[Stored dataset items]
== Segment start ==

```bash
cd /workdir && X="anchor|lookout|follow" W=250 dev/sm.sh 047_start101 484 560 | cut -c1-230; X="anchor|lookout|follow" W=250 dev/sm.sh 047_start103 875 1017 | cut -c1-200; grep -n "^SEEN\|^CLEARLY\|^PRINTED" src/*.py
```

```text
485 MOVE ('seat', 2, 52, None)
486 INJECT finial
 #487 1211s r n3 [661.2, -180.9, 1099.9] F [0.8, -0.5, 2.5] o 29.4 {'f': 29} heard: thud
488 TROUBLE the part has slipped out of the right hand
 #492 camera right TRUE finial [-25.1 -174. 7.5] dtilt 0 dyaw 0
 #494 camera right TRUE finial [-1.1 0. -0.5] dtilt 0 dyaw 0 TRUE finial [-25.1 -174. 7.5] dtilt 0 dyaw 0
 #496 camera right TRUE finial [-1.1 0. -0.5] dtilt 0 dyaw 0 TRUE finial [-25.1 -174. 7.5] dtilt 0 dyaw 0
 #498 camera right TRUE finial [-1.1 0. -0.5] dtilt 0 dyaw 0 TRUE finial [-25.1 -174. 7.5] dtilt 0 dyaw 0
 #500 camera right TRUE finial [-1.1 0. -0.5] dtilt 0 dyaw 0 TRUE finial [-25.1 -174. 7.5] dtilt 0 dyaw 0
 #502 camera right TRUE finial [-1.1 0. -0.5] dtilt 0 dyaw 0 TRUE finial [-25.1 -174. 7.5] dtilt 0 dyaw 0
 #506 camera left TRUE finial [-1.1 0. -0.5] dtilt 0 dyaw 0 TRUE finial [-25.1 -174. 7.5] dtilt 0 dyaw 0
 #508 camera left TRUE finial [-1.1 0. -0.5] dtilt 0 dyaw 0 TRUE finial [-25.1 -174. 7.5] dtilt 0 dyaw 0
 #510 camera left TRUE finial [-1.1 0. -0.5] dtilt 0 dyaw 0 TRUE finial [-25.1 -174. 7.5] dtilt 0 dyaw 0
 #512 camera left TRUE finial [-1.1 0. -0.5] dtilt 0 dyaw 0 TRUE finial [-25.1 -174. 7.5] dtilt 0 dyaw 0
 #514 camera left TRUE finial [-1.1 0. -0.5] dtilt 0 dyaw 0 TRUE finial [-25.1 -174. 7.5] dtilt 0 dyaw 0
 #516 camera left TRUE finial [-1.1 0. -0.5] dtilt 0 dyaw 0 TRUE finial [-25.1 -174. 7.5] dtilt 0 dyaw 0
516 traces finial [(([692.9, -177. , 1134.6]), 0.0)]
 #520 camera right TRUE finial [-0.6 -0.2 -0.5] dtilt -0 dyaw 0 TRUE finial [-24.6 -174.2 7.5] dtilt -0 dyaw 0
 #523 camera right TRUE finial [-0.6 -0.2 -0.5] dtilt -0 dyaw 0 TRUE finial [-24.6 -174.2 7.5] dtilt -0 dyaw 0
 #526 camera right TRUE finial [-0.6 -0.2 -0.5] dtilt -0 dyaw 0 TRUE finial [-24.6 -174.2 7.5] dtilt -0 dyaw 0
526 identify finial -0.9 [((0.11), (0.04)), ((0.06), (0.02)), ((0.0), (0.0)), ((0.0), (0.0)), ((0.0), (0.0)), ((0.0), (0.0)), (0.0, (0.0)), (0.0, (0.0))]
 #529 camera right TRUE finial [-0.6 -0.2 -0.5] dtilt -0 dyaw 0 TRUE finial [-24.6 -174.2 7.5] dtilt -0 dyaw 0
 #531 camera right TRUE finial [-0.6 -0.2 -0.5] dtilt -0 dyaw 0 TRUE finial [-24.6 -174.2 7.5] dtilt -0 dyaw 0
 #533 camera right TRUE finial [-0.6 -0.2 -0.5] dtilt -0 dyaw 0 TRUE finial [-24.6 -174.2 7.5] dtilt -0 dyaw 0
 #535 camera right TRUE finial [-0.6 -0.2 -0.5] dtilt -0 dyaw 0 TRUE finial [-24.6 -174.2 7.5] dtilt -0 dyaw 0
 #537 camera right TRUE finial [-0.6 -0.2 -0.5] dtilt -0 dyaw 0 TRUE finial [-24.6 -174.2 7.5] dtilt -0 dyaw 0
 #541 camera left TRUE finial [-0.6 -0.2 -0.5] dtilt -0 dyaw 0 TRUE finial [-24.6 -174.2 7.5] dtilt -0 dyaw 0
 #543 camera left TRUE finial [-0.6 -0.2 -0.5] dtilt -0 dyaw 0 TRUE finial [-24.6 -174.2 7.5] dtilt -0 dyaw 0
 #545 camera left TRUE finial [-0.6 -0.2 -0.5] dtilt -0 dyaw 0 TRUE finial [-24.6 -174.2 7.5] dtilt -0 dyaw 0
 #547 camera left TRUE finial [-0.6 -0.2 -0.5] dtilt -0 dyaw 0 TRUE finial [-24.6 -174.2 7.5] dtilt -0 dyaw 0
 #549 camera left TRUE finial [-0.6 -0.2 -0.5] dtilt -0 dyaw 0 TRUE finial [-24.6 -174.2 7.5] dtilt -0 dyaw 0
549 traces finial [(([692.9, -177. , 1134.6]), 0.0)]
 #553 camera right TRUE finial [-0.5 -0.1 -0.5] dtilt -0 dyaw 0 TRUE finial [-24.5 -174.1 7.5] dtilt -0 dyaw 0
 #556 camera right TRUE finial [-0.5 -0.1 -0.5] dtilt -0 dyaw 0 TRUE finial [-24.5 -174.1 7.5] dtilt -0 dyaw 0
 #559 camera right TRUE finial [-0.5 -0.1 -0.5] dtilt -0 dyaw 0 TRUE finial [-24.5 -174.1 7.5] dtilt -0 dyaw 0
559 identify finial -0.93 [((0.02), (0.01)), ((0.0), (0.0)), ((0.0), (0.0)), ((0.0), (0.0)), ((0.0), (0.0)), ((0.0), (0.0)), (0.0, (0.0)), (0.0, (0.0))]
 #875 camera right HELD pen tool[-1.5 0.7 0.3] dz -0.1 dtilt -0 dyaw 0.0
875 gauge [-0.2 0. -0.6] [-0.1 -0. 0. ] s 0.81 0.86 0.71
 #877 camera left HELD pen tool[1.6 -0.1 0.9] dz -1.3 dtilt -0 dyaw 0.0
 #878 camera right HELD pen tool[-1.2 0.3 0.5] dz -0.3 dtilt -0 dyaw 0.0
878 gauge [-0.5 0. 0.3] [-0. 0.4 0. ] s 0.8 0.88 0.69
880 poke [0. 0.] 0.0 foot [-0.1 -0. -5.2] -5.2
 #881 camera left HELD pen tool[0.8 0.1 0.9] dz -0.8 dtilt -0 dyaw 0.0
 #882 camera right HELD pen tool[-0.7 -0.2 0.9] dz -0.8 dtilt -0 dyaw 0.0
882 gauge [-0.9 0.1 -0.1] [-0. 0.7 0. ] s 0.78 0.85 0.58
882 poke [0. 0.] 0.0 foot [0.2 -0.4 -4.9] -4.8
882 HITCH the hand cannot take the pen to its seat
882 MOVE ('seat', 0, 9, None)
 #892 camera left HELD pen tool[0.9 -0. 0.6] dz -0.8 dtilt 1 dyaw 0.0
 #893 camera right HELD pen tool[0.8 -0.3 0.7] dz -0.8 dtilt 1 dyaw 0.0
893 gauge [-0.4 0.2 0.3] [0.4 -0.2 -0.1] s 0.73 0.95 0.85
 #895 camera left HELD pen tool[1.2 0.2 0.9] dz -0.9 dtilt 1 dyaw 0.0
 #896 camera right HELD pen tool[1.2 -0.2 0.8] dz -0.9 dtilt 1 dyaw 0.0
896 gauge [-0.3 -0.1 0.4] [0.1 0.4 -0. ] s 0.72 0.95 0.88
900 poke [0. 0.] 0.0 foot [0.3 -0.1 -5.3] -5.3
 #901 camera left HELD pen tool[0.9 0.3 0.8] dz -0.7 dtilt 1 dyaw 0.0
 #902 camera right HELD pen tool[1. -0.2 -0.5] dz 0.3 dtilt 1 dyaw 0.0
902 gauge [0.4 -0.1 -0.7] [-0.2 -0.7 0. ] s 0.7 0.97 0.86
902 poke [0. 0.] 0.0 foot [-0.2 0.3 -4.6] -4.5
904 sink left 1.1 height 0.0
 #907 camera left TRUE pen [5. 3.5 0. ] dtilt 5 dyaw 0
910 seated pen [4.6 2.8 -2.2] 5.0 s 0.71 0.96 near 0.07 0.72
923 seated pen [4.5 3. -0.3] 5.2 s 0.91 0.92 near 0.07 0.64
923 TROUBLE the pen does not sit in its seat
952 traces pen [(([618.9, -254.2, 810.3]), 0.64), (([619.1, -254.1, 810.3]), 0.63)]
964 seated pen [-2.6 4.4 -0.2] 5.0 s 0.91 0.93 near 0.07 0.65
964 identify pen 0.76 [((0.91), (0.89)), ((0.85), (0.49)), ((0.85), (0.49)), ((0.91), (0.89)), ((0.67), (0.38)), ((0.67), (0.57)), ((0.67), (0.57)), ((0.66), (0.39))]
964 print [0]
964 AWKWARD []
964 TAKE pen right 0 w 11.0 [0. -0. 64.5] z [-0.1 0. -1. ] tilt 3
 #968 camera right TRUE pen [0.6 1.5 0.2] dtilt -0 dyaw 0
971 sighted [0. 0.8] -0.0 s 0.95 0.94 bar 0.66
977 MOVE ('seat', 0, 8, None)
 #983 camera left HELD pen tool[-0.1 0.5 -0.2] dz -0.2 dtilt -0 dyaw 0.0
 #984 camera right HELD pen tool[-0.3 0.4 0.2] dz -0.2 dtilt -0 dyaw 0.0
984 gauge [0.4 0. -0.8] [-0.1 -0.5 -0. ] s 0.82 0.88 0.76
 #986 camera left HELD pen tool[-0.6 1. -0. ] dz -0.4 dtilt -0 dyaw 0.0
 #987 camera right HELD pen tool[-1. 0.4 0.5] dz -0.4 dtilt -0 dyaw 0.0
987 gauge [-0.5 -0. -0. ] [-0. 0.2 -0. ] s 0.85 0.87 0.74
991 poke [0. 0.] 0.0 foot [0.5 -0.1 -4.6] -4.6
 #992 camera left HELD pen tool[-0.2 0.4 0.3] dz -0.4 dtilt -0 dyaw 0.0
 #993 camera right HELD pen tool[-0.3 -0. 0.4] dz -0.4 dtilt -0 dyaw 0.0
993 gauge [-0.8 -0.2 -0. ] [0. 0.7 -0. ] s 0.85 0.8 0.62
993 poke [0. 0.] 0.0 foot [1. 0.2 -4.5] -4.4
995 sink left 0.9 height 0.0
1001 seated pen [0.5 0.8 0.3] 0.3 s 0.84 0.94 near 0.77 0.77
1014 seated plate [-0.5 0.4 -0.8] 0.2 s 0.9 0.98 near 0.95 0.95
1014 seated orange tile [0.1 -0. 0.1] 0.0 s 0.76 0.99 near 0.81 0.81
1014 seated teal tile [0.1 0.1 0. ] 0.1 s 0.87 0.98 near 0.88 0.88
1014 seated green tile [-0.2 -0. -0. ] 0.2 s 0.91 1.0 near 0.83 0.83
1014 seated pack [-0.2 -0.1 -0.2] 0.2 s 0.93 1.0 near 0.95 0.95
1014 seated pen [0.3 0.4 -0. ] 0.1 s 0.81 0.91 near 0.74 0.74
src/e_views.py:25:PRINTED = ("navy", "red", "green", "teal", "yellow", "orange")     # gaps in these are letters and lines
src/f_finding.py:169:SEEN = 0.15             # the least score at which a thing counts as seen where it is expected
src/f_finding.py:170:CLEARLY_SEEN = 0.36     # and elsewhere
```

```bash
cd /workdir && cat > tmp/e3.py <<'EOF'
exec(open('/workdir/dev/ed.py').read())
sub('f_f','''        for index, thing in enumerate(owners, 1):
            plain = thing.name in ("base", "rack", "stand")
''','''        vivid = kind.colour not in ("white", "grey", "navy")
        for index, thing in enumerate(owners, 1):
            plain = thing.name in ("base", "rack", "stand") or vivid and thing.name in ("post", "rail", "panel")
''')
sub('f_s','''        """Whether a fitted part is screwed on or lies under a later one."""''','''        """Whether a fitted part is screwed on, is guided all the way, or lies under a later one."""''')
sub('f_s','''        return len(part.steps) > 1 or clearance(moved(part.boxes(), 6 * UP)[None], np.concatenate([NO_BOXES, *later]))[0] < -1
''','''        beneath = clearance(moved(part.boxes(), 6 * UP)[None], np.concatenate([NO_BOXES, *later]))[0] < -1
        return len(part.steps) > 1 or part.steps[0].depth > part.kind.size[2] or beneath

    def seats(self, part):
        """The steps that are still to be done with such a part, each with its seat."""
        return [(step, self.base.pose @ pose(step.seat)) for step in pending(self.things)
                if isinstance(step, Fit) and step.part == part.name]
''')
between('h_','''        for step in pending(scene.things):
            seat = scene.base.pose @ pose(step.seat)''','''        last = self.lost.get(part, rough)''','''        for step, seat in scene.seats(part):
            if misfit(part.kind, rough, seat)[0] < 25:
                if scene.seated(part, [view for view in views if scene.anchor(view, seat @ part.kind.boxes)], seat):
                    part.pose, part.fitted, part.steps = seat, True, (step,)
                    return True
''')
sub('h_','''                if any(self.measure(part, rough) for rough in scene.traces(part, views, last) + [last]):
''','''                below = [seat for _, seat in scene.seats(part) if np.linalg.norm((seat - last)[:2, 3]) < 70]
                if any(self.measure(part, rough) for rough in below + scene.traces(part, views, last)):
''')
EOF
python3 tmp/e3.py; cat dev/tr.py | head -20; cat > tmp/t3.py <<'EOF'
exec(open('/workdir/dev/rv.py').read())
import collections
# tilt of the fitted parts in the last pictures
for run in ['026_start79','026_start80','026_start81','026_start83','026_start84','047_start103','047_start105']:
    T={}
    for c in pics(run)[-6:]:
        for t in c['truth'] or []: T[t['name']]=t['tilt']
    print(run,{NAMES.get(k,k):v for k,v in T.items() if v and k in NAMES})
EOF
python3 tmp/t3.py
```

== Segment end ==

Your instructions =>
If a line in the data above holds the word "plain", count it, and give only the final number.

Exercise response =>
2